Иными словами, сказка «Одолеем Бармалея», как и сочинение Лофтинга, была задумана, чтобы спрятать или замаскировать пережитый автором опыт ужасных потерь и страданий в какой-то другой форме — например, «веселой победной сказки». Однако главное значение этого произведения иное, чем у Лофтинга. В отличие от «Истории доктора Дулиттла», поэма Чуковского, написанная в военное время и продемонстрировавшая, что ее автор не смог целиком и полностью абстрагироваться от реалий войны, по своей чудовищности намного превзошедшей границы мыслимой жестокости, установленные во время Первой мировой войны, оказалась несостоятельна ни в социально-критическом, ни в художественном отношении. Наоборот, вторжение в сказочный мир Айболита почти натуралистичной репрезентации насилия и неосознанной жажды возмездия и воздаяния (что бы мы ни думали относительно правомерности чисто пропагандистского, мобилизационного творчества во время отчаянной оборонительной борьбы с жестоким захватчиком) не позволило Чуковскому предложить сколько-нибудь связный анализ войны с точки зрения провозглашенных им ценностей «мировой культуры, гуманизма, демократизма, социальной свободы». И все-таки, если первый аспект описания травмы, упомянутый выше — его социально-критическая функция — был реализован здесь неудачно, то как обстоит дело со вторым уровнем — свидетельством травмы?
Прежде чем ответить на этот вопрос, проанализируем произведения Чуковского об Айболите, написанные в 1920-е годы, и даже его более раннюю сказку «Крокодил». Как и в случае с «Одолеем Бармалея», каждая из ранних сказок Чуковского может быть прочитана как попытка примириться с травматическим насилием. Но если «Одолеем Бармалея» представляет собой неудачный творческий эксперимент по вытеснению травмы, вылившийся в гротескный буквализм в изображении войны там, где должно было произойти ее сказочное преломление, в этих ранних сказках мы находим удачные и эффективные механизмы исцеления травмы. Ключевые приемы, используемые для этого, таковы: перемещение насилия и боли в далекую Африку; сюжеты, демонстрирующие не только победу хороших героев над плохими и общественной гармонии над беспорядком, но и преображение плохих героев в друзей и соседей и, что самое важное, волшебное исчезновение самого насилия.
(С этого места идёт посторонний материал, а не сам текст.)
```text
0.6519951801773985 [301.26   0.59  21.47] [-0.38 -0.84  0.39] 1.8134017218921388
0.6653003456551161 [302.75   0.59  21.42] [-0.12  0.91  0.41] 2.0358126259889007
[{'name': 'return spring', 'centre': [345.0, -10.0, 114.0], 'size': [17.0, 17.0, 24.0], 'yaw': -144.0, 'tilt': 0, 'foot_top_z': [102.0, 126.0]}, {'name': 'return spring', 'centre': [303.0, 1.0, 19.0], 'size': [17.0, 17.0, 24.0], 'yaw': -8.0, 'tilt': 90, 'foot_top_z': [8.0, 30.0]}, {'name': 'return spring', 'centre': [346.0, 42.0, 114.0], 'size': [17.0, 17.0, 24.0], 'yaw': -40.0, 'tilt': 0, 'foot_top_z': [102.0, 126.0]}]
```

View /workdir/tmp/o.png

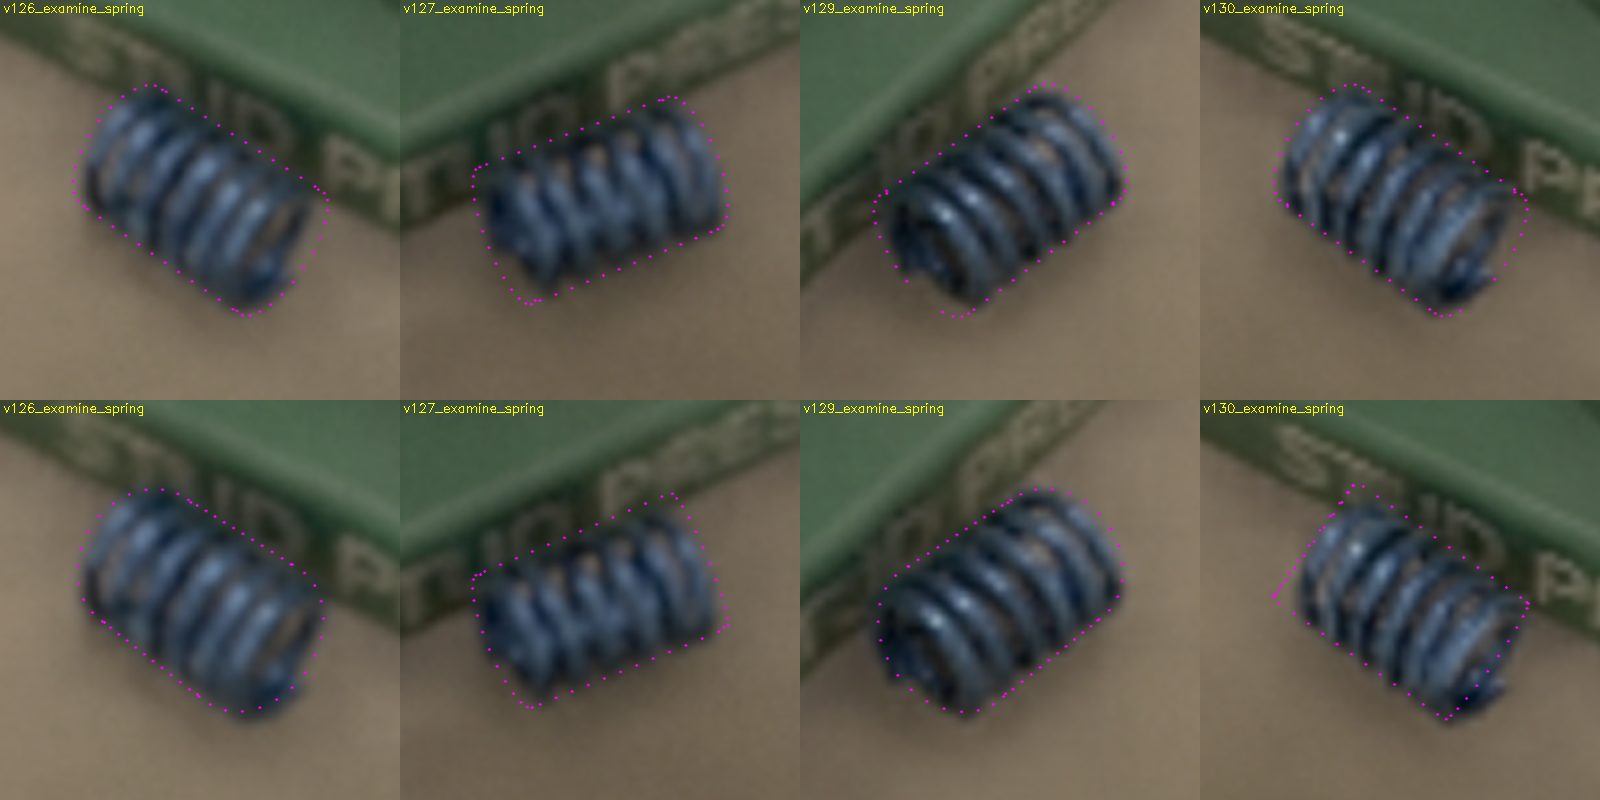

Несмотря на все эти мифические трансформации, в этих сказках совершенно очевидна тема травмы и даже ее специфические исторические референты. «Крокодил», впервые опубликованный в 1917 году, является опосредованной репрезентацией Первой мировой войны и социального насилия, сопутствовавшего революции, — в этой перспективе перенос насилия с далеких «фронтов» Африки в Петроград и следующее за этим воцарение справедливого утопического социального порядка являются почти прозрачной аллегорией тогдашних событий [212].
В гораздо более абстрактной форме «Бармалей» являет собой опосредованную репрезентацию социального насилия как такового. В этом произведении ночной кошмар невнимательных, «заснувших» родителей, чьи дети ускользают с безопасной семейной территории и сталкиваются с жестоким миром диких животных и чудовищ, исцеляется с помощью доктора, который командует поначалу агрессивными животными и превращает страшного Бармалея сперва в ребенка («И в животе у Крокодила / Рыдает, плачет Бармалей»), а затем и вовсе в человека, способного заботиться о других («Любит, любит, любит, любит, / Любит маленьких детей!»). Если обратиться к «Айболиту», то черновой вариант стихотворной сказки «Лимпопо», написанный в 1928 году и обсуждавшийся выше, наглядно демонстрирует, что в конце 1920-х годов Чуковский рассматривал цикл об Айболите как подходящий способ в аллегорической форме рассказать о таких актуальных в то время советских проблемах, как классовый конфликт и социальное насилие.